I included all of our information though.  I asked for people to let me know what information they'd like to share, and I'd update the spreadsheet.  I also said that if people wanted to be excluded, to please let me know.  I hoped I handled the fine line of being friendly, and sharing information appropriately.

Aside from the emails, everything else is available in tax records.  And without the emails, there isn't much communication going on unless you want to go old-school paper mail—and I didn't.  So far, so good.  I've had some good responses and one person asking if the file could be marked confidential or some such so that people know this isn't to be shared outside of the neighborhood members.   Hopefully the rest of the responses will be as positive.


The Big Boy Update:  Spooning.  He's working on using utensils.  We've let him have utensils before, and until recently it's been a novelty—a fun device that he plays with until he's ready to get down and eat by sticking his hand in the bowl.  Now he seems interested in how you get the food on the spoon and get it into your mouth without dropping it all in your lap.  He's been trying different spoons, including the one I had when I was a baby and so far, he's not starving. 

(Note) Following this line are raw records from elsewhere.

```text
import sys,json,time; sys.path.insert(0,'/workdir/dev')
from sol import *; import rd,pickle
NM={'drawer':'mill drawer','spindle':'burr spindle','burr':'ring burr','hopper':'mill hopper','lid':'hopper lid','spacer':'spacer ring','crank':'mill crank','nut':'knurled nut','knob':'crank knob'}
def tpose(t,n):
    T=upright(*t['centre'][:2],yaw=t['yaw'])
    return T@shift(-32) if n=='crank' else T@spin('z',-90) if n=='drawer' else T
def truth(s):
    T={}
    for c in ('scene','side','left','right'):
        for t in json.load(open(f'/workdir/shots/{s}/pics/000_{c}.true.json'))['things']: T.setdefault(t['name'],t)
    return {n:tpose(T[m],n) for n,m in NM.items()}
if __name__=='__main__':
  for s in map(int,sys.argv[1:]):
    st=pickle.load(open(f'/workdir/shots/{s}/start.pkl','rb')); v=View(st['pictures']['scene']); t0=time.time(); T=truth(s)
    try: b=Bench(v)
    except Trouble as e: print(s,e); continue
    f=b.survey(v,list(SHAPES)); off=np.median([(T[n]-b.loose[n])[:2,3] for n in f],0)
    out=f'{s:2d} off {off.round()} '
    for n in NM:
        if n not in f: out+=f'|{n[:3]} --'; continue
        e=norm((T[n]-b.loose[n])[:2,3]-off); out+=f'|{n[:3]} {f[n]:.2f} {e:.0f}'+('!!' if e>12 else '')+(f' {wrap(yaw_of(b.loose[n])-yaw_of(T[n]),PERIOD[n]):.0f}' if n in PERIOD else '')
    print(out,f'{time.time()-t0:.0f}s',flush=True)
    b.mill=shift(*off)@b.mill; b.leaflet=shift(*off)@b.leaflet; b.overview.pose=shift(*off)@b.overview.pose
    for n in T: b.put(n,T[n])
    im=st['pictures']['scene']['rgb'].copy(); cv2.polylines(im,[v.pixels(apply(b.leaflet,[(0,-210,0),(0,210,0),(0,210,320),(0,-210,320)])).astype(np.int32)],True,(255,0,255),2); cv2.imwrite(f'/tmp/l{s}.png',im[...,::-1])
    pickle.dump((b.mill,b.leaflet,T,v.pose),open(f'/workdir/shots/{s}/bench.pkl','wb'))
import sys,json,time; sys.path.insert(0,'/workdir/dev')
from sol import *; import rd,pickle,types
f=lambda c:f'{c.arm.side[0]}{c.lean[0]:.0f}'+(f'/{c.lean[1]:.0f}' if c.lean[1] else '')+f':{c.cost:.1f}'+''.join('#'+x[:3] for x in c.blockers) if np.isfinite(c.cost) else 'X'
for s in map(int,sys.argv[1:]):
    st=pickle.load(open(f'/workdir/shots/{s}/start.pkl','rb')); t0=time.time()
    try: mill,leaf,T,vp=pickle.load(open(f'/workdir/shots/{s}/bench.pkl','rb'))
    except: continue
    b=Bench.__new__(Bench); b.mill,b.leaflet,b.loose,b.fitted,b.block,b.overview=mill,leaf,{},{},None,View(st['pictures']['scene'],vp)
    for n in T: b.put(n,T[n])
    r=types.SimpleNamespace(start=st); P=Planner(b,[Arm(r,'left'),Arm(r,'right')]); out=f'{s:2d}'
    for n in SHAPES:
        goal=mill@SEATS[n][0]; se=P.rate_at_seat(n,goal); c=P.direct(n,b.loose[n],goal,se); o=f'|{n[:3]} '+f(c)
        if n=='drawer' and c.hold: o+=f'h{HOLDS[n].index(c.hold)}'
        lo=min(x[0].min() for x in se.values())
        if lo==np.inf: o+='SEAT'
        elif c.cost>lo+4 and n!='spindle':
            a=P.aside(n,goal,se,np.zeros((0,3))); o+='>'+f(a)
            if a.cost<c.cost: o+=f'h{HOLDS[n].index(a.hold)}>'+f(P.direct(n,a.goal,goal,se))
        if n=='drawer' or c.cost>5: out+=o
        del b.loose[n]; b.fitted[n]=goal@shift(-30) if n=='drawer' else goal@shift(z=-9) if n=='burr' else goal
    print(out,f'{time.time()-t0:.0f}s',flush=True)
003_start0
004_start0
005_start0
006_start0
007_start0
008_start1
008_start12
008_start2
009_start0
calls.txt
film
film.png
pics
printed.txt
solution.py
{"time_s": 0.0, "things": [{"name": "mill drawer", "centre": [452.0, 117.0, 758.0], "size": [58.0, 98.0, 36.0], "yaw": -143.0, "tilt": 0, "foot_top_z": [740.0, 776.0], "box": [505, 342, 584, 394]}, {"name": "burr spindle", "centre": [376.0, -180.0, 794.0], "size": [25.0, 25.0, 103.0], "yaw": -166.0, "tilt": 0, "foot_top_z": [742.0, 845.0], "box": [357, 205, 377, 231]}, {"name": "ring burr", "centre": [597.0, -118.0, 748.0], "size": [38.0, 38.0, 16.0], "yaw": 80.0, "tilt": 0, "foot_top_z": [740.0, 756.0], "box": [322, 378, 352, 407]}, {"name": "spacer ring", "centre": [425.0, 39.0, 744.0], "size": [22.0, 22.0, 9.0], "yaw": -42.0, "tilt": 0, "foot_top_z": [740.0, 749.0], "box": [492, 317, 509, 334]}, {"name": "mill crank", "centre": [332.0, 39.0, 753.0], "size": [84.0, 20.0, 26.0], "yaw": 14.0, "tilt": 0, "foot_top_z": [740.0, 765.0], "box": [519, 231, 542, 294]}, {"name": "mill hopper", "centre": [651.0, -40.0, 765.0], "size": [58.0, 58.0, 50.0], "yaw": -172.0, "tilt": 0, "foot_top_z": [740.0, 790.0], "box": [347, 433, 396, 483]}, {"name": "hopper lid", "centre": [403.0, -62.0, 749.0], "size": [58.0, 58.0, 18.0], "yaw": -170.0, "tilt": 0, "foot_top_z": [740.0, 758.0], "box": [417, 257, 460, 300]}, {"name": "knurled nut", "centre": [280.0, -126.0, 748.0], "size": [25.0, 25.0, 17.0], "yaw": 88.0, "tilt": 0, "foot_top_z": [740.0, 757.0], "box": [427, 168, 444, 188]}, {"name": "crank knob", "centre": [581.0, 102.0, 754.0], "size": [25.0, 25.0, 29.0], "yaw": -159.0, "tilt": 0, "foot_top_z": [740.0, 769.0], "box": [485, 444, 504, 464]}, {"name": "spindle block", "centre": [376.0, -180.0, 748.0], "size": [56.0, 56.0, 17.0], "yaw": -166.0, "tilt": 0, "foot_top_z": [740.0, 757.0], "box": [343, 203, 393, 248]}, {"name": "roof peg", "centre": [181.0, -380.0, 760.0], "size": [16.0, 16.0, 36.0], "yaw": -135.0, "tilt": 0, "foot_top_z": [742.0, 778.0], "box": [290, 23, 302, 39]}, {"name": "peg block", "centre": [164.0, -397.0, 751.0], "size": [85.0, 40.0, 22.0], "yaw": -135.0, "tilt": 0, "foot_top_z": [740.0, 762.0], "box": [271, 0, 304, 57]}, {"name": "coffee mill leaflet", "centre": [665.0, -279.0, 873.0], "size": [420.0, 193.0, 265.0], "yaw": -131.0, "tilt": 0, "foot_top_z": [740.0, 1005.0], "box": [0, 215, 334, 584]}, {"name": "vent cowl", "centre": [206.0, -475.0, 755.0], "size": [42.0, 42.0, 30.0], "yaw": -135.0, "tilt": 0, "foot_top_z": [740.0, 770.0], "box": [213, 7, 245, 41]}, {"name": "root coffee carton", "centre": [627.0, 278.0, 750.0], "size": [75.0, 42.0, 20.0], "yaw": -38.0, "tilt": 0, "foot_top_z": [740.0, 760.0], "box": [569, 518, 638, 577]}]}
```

The Tiny Girl Chronicles:  The car stopped moving!  She's great in the car, unless she's not.  Most of the time she's fine but every now and then she's just ready to be there or to get out of the seat or she needs to fall asleep.  When this happens, she's quiet as long as the car is moving.  The minute you stop at a red light... WAAAAAH... Yeah, no fun.  And red lights take twice as long when you have a crying baby.  It's a fact.


Right-size Countdown:  13.8 pounds to go

Thursday, March 1, 2012

Gifts You Didn't Want But Love

Have you ever opened a gift and thought, "why would they send me this?" or "this isn't something I'd ever use."  But you feel like you should give it a try, because someone who cared about you took the time to pick the gift out, buy it, wrap it and give it to you.

Then, you discover the item is something you really love, something you couldn't do without, something you're going to go on the internet and make sure you can get another one for when you run out of, or break the current one.

My Keurig coffee machine is one of those things.  I really didn't want one, but my mother-in-law insisted we go to the store just after Christmas and get one because we were going to love it.  I do like hot drinks, even in summer.  I'm not a big coffee person, but it makes tea, cider, hot chocolate, as well as coffee for the people who like coffee, so I gave in and she got us one.

Now the cabinet below it is filled with the K-Cup options for beverages, the cabinet above has the mugs and that little corner of the kitchen is dedicated to the Keurig.  I even love the little blue lights in it that tells me it's ready to make me a cup of something hot and tasty.

Recently, we've gotten lots of baby clothes I thought I'd never like, only to find out I'm wrong.  Babies look cute in everything and it's fun to try new things on them.  For instance, I would have never bought my daughter an outfit with bell bottoms.  She can't even sit up, much less stand in them and look sassy.  But oh how cute she looks in them.

I don't always succeed, but I try to give gifts a chance.  I don't want to miss out on something I can't do without.

The Big Boy Update:  He's starting to pronounce more words, or at least trying to.  We're not surprised that most of his word attempts relate to food.  He's just over one and he's already becoming a "foody" too.  He likes to create his own taste sensations too, such as croutons dipped in salad dressing, then dipped in yogurt.  Or fajita chicken dipped in apple sauce.  He's a regular gourmand.

The Tiny Girl Chronicles: She is growing hair, I swear.  Well, it looks like it to me.  I look at her head a lot because she's laying in my lap eating for good bits of time each day and it looks to me like her hair is getting long enough to stand up and move around.  It was about this time when her brother starting growing more hair it seems too.  We'll find out if it's going to stay white in a few months I suppose.